Since earliest history, culture, like a good parent, has provided clear rules for what it means to be a woman or to be a man and how each sex should relate to the other. The rules have been different at different times and in different places. But they have always been there—assumed, treated as divine truth. If we learned our expected gender roles, we could be confident that someone else was learning his or her complementary set. And if we adhered to culture’s codes about what it means to be friends, to date, or to marry we could rightly expect at least adequately satisfying partnership.
And today the rules are changing. This doesn’t mean that culture has ceased giving us messages, nor that men and women are suddenly the same, far from it. But the changes we see are more foundational than we may assume. They are not just about new rules. They are about a loss of once-and-for-all guideposts altogether. In a new way love lies in our very mortal hands.
For example, ask fifty people today whether they feel we will ever again have gender roles in the sense we have had in the past—that is, whether we will simply replace our old set of gender roles with a new, though now more enlightened set—and most, after reflecting, will respond “no.” We aren’t just replacing old roles with new ones, however liberated. Or if that is what we do, we will fail at what is being asked of us.
These and related changes are of immense significance. Never before in the human story have we been without clearly defined gender dictates or rules of relationship.
What will be the fate of love? Transcending gender roles and love’s old rules is about much more than just the removal of shackles that have limited our freedom. Love’s rules have served us powerfully—by making life’s immense uncertainties more manageable. Clear behavioral codes have let us come together like two precut pieces of a puzzle. And polarized gender imagery—white knight and fair maiden, Scarlet and Ret, Romeo and Juliet—has provided much of the magnetism and glue of love.
But however useful traditional roles and rules for love have been, today, both identity and love ask more. Increasingly it is no longer enough to meet as two halves of a predefined puzzle. We may continue to try. But most often when we do, our efforts in the end bring frustration more than fulfillment. Our times are requiring, and making possible, a new, more “whole person” sort of love.
These changes increase what is possible, but they don’t necessarily make life easier. For example, they contribute greatly to the present instability of the family—a most appropriate concern. And love in this more mature—more whole—sense is much more demanding. Coming together as precut parts of a puzzle has let us engage intimacy’s profound vulnerabilities with only the most beginning understanding of ourselves or the person we might love. More mature love requires much greater knowledge of both self and other. And it will require the ability to move among an ever more overwhelming multiplicity of options.
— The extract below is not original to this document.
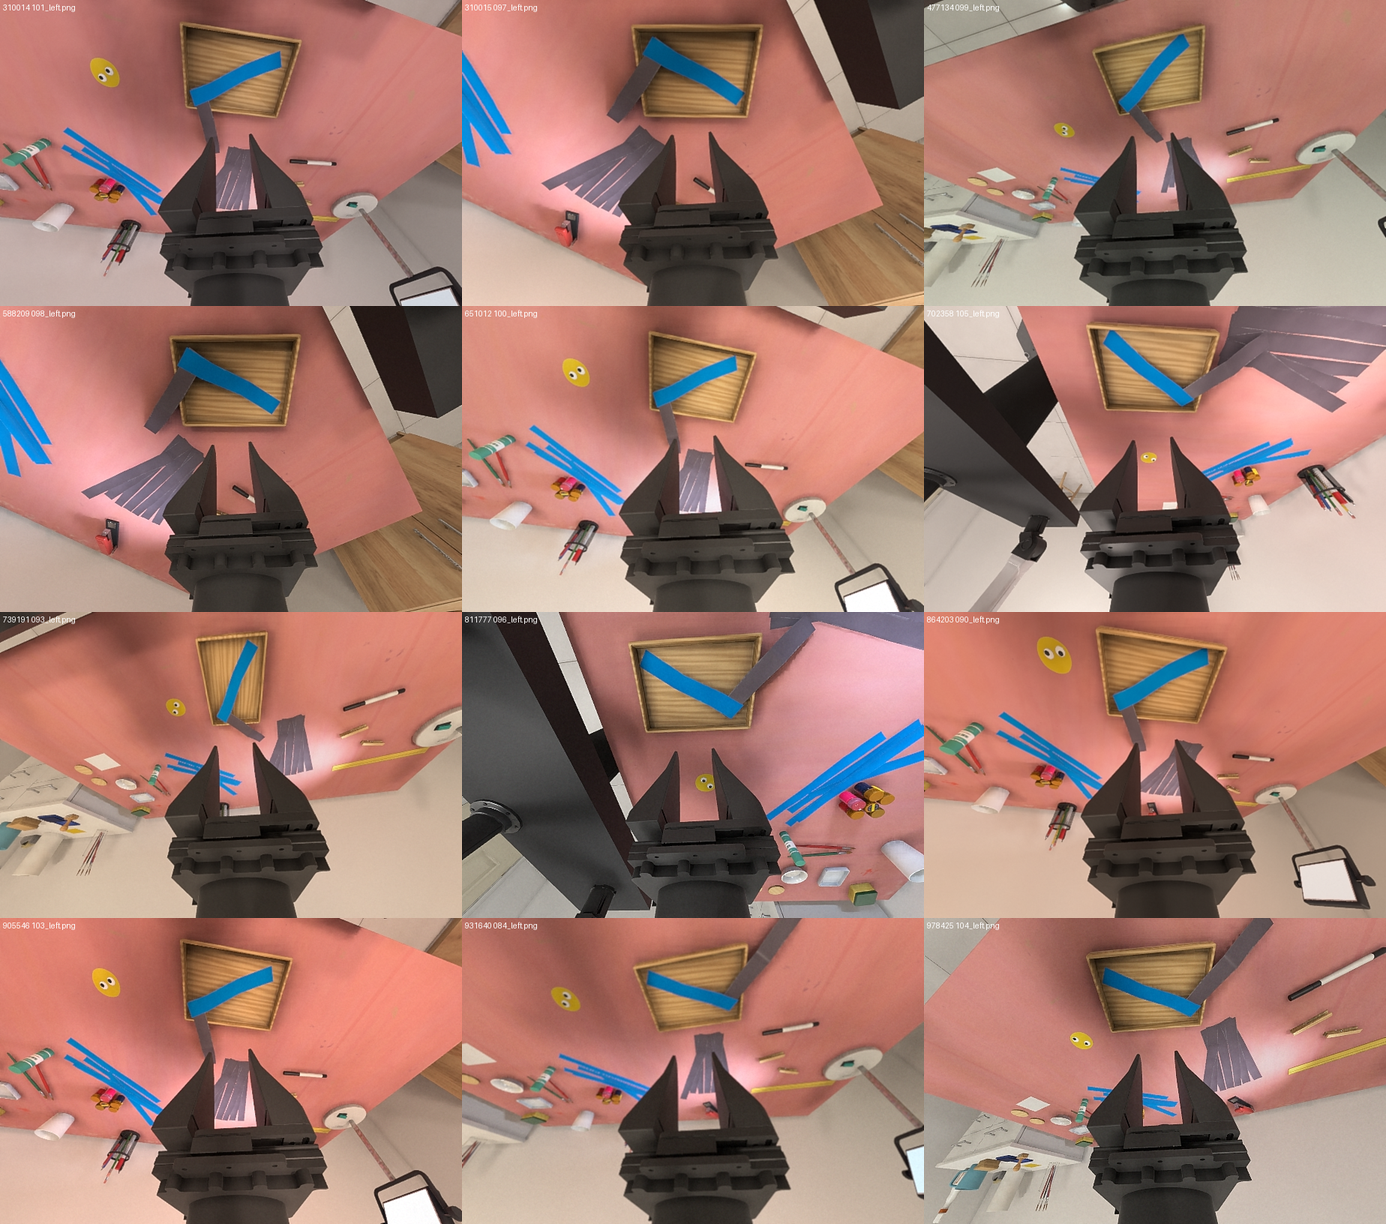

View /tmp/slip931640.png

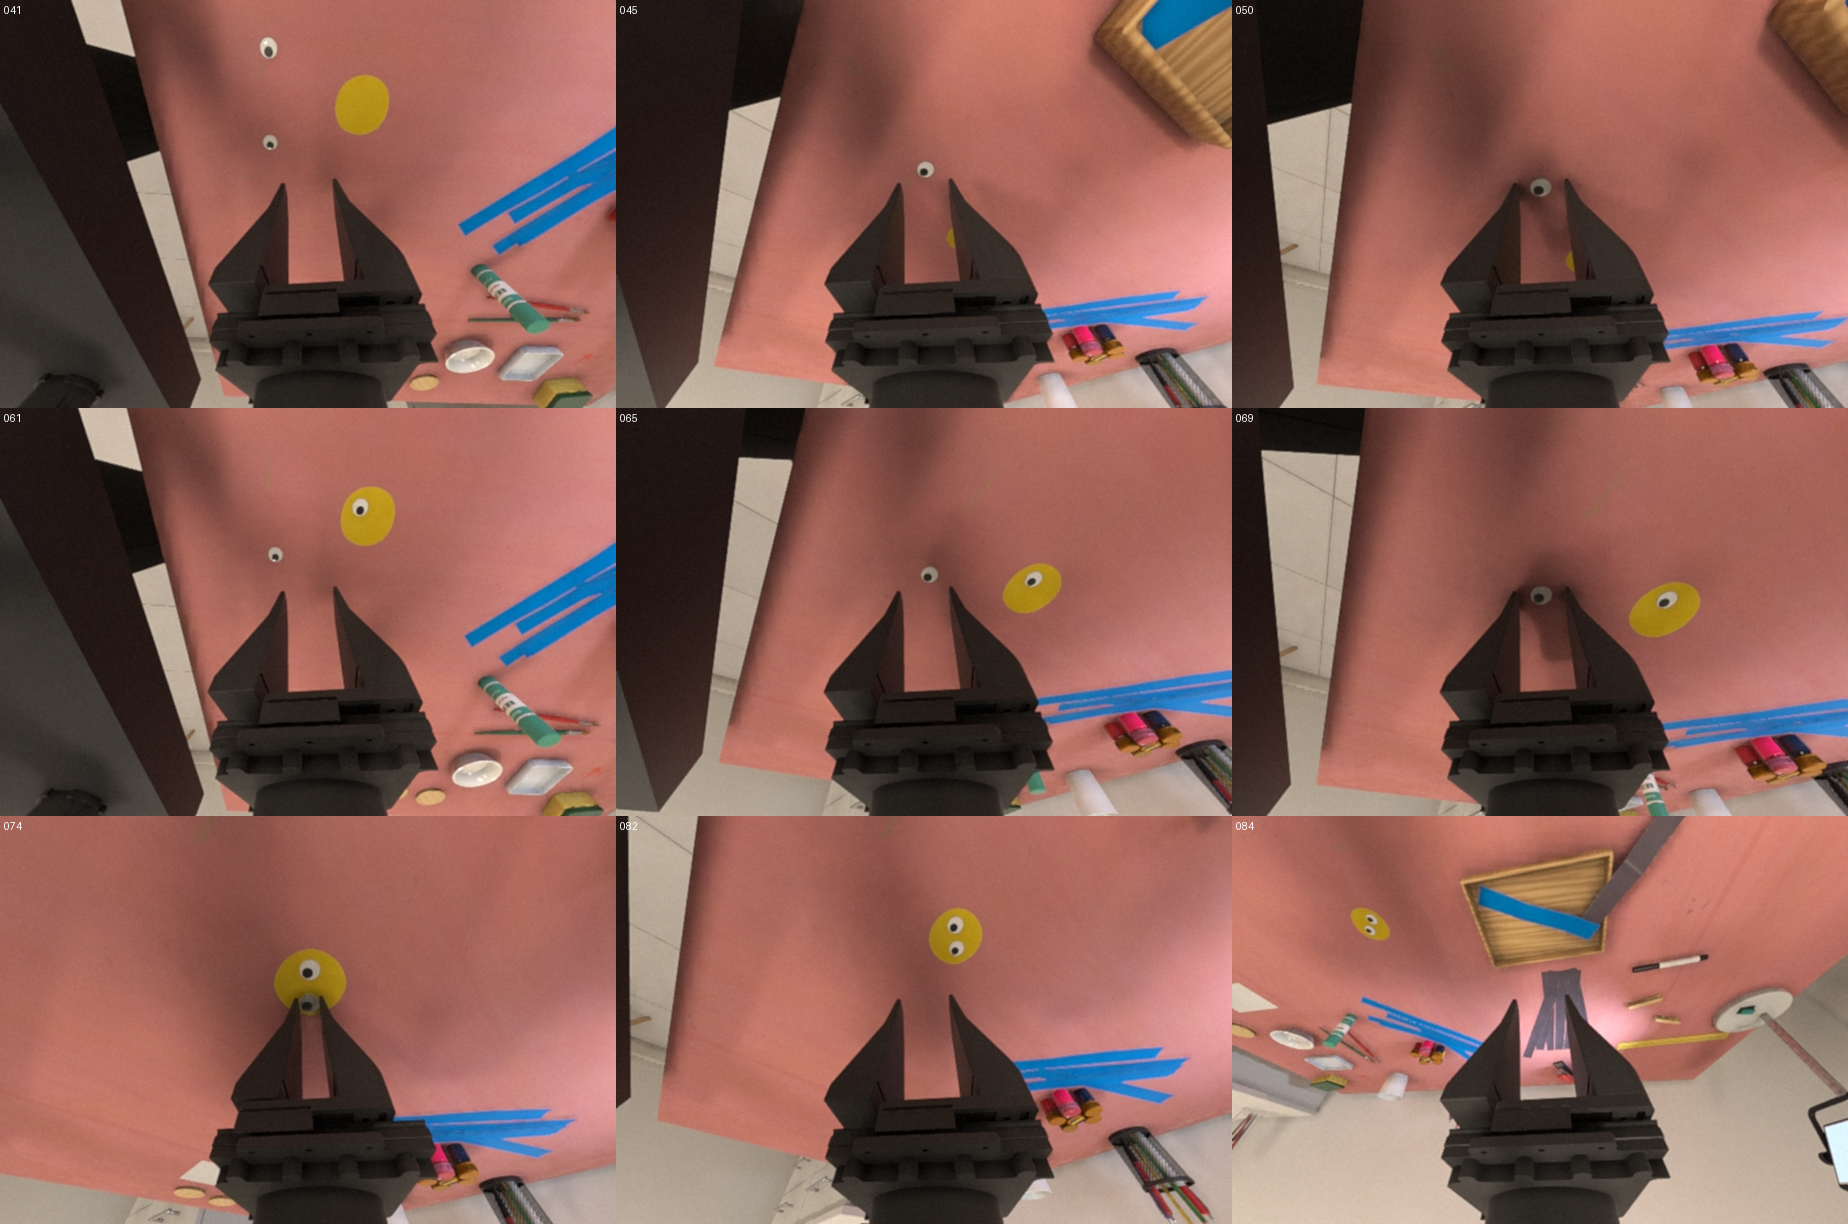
Our times require us, both personally and culturally, to bring a major new kind of responsibility, and a fundamentally new level of awareness, to this most intimate question of human truth. We are just beginning to understand this new chapter in the story of love. Appropriately it humbles us. But few people would deny this chapter’s rightness and importance. When we catch a glimpse of what it offers, it becomes increasingly impossible to go back.